Corporate India seems to have turned around and weathered the Covid-19-induced slowdown storm quite efficiently. The tone and the tenor of most analysts from both Indian or foreign brokerage/investment advisors have turned confident leading to more upgrades.

ICICI Securities in a report said Q2-FY21 validated this phenomenon as beats outpaced misses due to low expectations, cost-saving initiatives, rural demand, benign input prices and pockets of pent-up demand due to festive season.

A Jefferies note, said, “Of the 103 September-20 quarter result notes we analysed from our coverage universe, 75 per cent or 77 results came above analyst estimates and we raised estimates for 78 per cent or 80 of them. Forty one companies i.e. more than half of the 80 upgrades had 10 per cent+ upgrades to their FY21 EPS. The overall upgrade to downgrade ratio was 5:1,” it said.
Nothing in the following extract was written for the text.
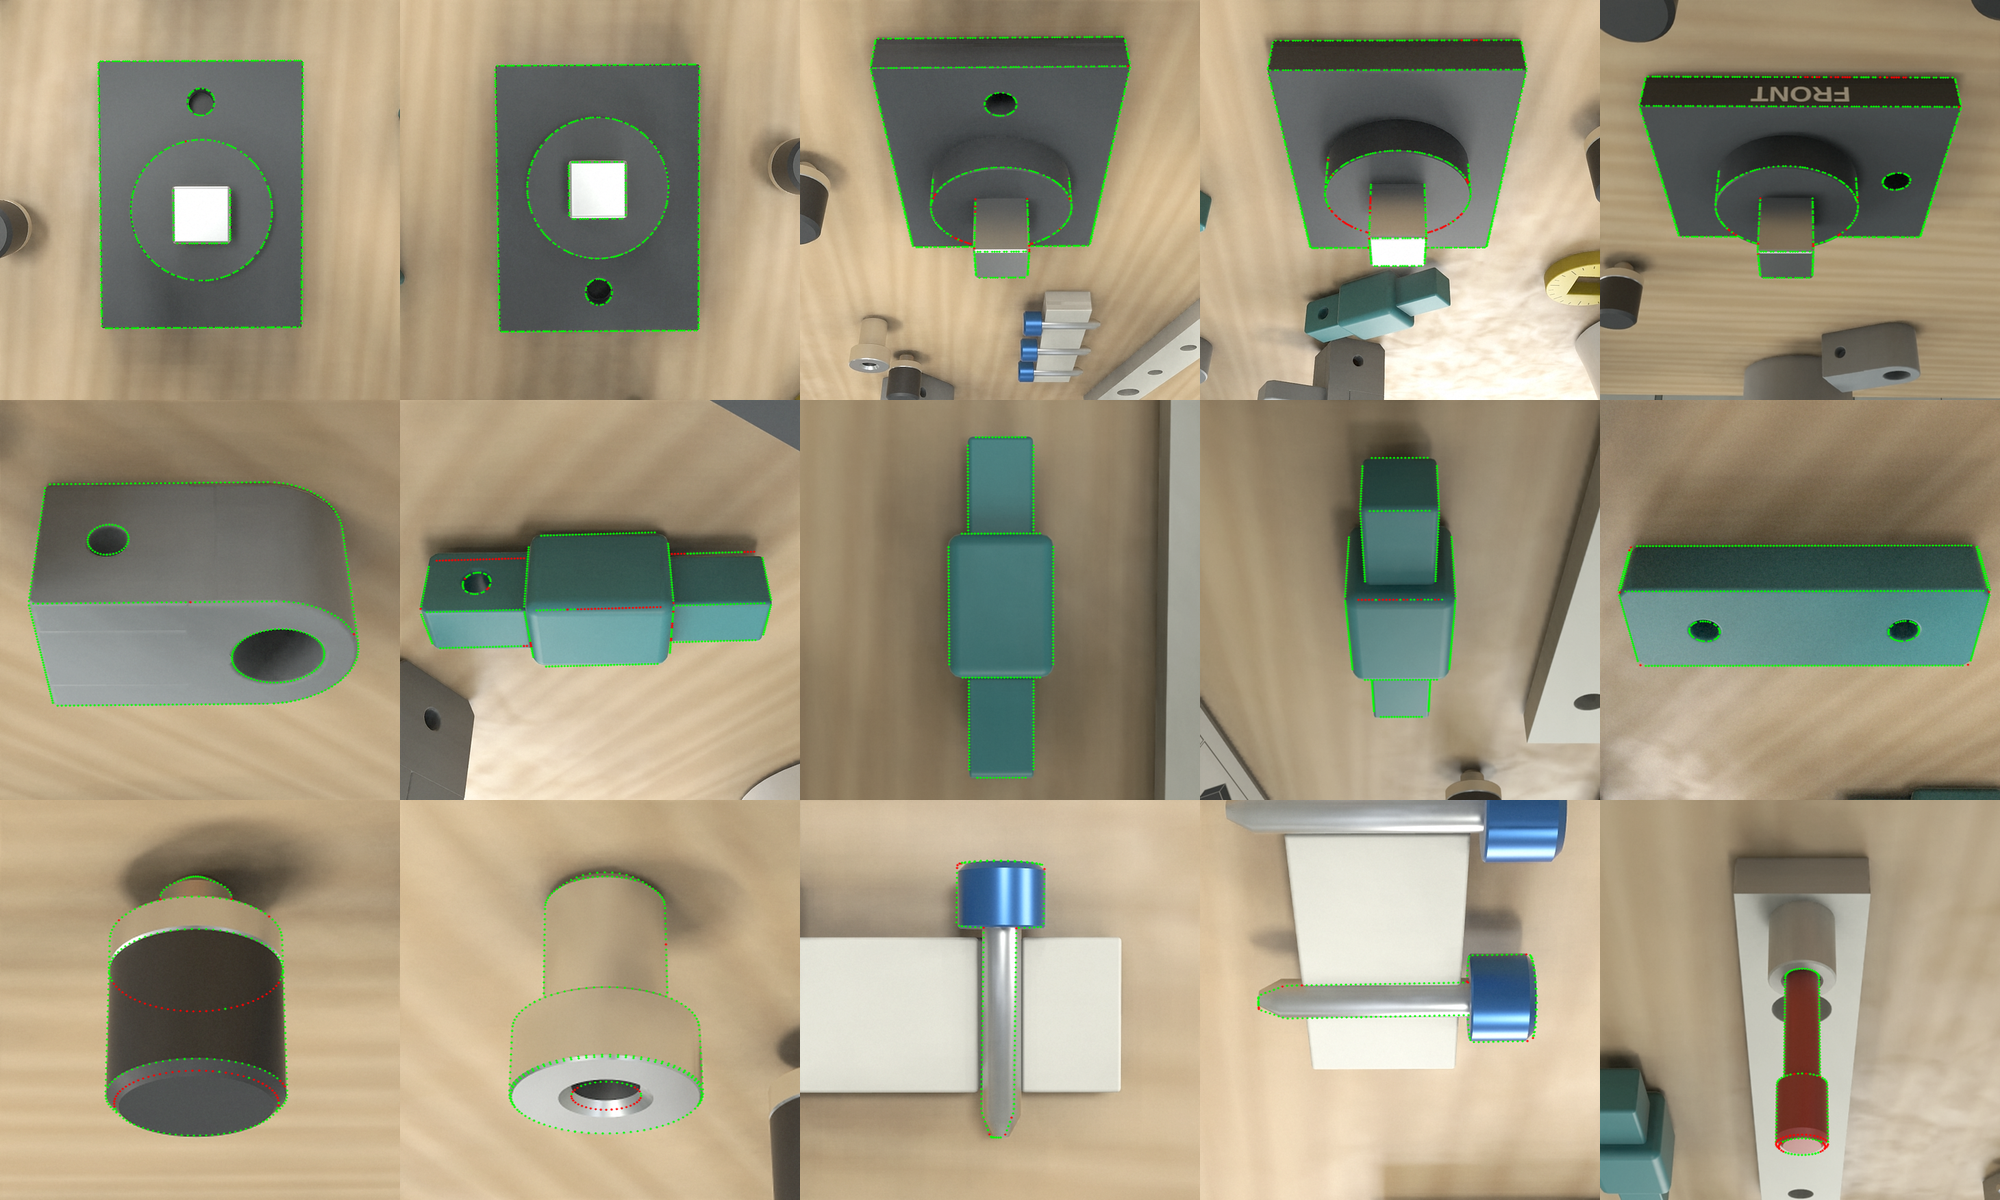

A high proportion of stocks in the financials, cement, metals, oil & gas and several industrials saw double-digit earning upgrades. Nifty consensus earnings for FY21/22 are up 3.2 per cent/2.5 per cent since their bottom a few weeks back, Jefferies further added.

'Blockbuster quarter'

For Motilal Oswal, the September-quarter (Q2-FY21) corporate earnings season was a blockbuster one, with big beats and upgrades across its coverage universe. “With an upgrade (over 5 per cent) to downgrade ratio (less than 5 per cent) of 4:1, this has by far been the best earnings season in many years. Sixty-three per cent of the companies in our MOFSL Coverage Universe beat Q2-FY21 estimates, while 18 per cent reported below-estimate. results,” it said and added: this has resulted in the first material earnings upgrade for Nifty EPS estimates in many years.

More importantly, corporate commentaries across sectors suggest continued demand recovery in Q3-FY21, underpinned by a healthy start to the festival season.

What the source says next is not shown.